To the best of our knowledge, there have been no reports of endoscopically assisted MM using an intraoral approach alone. We suspect that such reports have not been published for the following reasons: (1) confined surgical indication (i.e., in patients who require neck dissection or other extraoral approach for tumor exposure, there is no requirement to maintain an intraoral surgery approach); (2) physical limitations (i.e., this method cannot be performed without using the endoscope and oscillating saw as dedicated surgical instruments); and (3) non-physical limitations (i.e., endoscopically assisted surgery requires certain technical skills in both the surgeon and the assistants). However, in patients for whom the cheek-splitting and/or transbuccal techniques are appropriate, endoscopically assisted MM may be useful.

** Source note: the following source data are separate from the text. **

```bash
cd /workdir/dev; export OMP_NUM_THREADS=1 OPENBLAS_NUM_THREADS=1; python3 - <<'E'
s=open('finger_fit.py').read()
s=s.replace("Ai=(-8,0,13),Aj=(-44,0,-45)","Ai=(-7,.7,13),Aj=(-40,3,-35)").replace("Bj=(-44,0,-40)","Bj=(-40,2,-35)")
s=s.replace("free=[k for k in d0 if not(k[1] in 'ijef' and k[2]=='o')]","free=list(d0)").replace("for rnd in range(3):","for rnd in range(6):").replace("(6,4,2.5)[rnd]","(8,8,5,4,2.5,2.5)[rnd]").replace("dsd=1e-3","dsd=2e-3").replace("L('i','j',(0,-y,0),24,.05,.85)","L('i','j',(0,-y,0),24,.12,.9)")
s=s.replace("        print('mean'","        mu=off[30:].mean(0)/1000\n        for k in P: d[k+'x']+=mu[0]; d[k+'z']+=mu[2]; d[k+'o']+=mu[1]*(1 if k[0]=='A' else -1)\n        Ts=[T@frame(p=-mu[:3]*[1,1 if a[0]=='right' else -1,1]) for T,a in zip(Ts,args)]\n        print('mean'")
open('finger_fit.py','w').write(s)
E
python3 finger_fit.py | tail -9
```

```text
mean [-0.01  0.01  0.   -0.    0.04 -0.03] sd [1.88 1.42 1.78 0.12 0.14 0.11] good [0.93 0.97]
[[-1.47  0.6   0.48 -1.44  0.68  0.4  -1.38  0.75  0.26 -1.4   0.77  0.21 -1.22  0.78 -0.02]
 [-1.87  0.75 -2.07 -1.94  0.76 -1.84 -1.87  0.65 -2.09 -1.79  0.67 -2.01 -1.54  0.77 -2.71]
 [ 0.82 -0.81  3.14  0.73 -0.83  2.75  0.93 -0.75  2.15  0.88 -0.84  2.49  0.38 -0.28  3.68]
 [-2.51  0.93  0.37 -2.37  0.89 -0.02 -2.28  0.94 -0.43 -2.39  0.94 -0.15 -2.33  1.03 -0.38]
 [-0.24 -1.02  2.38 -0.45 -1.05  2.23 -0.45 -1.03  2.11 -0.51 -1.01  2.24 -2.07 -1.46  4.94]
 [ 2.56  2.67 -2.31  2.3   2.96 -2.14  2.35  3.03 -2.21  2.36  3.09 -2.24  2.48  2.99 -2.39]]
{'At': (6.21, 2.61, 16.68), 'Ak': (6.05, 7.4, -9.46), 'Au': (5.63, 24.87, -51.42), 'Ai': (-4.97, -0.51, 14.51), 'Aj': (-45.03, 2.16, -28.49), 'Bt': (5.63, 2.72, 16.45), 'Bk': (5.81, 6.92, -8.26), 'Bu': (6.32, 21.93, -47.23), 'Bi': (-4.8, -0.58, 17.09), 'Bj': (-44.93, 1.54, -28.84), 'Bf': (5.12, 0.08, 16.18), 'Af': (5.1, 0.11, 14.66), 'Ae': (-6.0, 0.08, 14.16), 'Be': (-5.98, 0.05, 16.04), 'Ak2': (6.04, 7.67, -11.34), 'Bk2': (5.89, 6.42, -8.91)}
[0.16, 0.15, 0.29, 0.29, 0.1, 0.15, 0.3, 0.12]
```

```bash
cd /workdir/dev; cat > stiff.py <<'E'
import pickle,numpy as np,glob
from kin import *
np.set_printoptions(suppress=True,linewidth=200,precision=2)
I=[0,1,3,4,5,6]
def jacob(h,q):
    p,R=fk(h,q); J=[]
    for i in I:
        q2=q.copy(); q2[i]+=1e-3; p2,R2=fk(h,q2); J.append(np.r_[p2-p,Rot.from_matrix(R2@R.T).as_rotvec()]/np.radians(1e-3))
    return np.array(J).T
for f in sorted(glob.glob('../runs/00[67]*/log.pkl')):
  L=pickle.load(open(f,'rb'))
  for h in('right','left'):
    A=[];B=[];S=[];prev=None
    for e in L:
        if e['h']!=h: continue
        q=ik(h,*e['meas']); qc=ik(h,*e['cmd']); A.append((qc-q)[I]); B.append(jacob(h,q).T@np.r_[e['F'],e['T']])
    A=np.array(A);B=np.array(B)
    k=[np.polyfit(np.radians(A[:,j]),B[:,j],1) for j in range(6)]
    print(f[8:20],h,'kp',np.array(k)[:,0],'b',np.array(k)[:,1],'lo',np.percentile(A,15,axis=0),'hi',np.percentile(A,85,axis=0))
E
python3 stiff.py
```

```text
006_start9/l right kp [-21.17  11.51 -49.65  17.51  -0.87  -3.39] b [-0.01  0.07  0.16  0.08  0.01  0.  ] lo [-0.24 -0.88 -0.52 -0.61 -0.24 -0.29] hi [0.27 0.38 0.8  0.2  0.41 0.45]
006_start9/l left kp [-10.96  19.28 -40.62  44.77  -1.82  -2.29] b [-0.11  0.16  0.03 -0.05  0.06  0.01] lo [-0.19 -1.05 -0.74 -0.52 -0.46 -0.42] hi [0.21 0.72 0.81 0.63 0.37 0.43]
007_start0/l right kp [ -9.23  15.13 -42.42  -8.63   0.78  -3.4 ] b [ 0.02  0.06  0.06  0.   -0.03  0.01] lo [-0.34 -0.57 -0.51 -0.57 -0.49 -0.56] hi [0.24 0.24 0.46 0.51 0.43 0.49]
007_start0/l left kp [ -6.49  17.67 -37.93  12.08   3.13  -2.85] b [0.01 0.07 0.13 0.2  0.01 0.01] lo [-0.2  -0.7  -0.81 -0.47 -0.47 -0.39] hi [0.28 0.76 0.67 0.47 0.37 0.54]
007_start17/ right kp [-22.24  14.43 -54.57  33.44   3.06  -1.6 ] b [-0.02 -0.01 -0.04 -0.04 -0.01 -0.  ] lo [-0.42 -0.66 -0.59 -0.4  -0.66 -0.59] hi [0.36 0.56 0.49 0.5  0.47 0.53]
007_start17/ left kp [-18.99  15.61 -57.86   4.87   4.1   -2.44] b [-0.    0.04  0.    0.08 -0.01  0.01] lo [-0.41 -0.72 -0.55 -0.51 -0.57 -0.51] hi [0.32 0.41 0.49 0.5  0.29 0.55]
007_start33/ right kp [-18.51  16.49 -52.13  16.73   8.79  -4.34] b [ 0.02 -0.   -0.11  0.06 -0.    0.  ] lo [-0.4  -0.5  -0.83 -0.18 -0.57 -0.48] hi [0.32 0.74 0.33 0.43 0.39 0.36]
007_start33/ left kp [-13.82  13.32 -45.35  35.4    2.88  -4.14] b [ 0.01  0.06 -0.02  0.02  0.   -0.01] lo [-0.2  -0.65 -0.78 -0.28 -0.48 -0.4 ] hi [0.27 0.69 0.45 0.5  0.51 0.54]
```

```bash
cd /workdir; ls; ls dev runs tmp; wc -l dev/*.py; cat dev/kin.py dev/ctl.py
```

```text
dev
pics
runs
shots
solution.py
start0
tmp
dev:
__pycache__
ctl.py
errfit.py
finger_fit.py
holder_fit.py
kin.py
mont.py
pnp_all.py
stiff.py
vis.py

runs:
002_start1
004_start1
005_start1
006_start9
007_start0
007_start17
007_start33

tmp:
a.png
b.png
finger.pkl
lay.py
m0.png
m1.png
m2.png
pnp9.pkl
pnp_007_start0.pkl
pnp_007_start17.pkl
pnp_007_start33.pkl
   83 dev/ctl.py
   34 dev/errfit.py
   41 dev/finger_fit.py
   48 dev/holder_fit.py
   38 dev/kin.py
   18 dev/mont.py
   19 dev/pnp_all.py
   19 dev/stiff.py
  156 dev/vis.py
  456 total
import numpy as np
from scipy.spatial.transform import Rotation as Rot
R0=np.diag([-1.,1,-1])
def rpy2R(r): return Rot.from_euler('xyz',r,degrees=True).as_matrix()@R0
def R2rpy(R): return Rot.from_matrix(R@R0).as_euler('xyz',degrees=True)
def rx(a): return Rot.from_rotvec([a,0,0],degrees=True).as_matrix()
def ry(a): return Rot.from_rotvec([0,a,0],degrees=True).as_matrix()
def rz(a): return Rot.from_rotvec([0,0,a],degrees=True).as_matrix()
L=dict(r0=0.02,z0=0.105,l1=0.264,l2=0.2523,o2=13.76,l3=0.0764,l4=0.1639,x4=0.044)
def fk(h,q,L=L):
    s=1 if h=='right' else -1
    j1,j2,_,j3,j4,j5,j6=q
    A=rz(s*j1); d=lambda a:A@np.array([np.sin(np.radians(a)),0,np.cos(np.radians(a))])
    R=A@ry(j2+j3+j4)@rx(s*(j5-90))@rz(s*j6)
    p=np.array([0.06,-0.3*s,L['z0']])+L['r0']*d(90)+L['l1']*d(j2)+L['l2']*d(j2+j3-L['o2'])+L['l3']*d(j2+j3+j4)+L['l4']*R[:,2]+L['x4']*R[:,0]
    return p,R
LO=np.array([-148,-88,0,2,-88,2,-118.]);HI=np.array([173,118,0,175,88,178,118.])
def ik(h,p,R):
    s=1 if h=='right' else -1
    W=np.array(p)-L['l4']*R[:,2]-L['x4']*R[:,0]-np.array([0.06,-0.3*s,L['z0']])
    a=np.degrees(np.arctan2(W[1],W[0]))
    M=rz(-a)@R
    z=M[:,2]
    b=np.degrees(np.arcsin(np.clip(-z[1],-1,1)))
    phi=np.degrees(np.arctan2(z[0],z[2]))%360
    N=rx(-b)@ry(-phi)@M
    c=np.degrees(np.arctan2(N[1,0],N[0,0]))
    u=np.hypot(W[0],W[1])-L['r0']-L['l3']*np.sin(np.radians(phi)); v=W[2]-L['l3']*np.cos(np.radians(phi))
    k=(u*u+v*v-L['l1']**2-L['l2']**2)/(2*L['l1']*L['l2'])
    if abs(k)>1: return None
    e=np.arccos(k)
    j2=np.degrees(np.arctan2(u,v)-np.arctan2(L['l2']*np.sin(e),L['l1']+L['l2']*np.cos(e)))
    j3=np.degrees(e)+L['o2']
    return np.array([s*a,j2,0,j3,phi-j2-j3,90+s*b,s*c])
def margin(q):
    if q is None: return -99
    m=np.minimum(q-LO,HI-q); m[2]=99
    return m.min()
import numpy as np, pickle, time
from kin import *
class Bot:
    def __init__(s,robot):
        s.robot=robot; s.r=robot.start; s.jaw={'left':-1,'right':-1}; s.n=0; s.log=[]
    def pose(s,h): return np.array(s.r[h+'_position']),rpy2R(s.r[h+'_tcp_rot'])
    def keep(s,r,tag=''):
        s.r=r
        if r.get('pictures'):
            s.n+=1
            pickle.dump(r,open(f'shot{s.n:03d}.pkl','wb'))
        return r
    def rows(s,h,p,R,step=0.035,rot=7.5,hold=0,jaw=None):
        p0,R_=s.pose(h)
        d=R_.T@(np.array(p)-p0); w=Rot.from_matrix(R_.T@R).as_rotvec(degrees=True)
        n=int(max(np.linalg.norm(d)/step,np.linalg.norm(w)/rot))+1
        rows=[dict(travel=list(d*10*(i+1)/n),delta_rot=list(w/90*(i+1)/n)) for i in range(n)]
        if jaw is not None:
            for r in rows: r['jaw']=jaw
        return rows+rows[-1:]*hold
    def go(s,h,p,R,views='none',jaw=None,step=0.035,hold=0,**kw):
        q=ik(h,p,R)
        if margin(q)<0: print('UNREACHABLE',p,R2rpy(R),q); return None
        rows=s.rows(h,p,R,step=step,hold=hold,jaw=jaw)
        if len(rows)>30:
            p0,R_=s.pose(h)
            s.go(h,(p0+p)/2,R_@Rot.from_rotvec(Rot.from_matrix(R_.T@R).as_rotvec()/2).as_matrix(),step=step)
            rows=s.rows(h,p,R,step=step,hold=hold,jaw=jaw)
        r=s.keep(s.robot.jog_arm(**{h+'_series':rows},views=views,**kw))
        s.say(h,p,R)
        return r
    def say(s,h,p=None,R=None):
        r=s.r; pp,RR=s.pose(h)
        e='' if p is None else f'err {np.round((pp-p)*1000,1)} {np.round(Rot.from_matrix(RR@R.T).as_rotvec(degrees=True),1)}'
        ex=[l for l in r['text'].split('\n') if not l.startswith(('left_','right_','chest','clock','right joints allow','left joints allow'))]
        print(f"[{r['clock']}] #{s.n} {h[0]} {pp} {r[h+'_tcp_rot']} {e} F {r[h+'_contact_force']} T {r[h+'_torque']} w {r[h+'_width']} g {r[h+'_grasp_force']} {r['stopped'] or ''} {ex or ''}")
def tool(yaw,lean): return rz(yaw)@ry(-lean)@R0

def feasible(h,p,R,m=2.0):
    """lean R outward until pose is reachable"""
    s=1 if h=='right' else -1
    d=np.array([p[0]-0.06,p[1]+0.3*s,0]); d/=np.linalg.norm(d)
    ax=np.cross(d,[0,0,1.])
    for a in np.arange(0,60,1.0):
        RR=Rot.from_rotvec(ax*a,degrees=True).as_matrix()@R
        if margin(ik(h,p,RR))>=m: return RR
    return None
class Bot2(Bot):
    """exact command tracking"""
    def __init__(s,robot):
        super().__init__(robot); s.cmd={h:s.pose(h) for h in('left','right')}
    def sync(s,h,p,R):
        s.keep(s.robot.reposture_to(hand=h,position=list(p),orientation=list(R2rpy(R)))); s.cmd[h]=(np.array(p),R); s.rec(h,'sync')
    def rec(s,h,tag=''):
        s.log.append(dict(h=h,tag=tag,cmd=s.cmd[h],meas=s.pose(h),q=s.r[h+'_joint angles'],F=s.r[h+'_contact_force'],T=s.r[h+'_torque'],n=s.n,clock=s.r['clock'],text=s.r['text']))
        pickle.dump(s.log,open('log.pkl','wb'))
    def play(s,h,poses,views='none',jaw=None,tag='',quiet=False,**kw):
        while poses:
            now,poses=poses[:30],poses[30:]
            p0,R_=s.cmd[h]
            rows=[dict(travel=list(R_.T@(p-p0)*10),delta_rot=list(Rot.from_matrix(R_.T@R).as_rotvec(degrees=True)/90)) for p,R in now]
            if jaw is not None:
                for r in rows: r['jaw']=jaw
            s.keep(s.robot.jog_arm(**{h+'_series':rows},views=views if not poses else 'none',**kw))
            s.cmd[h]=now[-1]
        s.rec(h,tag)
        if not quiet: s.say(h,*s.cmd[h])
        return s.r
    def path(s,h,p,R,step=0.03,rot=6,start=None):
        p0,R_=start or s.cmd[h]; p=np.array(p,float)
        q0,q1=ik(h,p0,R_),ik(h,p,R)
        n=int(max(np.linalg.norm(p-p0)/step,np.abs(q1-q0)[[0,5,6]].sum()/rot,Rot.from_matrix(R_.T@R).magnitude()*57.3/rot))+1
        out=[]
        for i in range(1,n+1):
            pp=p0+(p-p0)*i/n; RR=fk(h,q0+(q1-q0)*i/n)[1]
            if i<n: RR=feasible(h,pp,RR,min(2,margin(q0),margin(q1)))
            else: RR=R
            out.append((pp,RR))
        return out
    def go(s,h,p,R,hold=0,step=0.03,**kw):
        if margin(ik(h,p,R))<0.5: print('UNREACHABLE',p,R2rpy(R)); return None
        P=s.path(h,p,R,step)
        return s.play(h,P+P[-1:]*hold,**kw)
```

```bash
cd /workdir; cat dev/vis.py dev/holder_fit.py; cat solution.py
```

We cannot make definitive statements regarding the usefulness of this approach because there have been few reports; that is an important limitation of this technical note. In particular, because of the ongoing wide usage of endoscopic instruments for conventional transnasal surgery, the existing reports comprise studies regarding the use of endoscopically assisted maxillectomy by otorhinolaryngologists.[19,20] For MM, studies with large cohorts of patients should be performed to confirm the findings in this report.

Conclusion

Endoscopically assisted MM using an intraoral approach alone may be useful because it avoids damage to facial skin and improves safety by employing an enlarged bright field.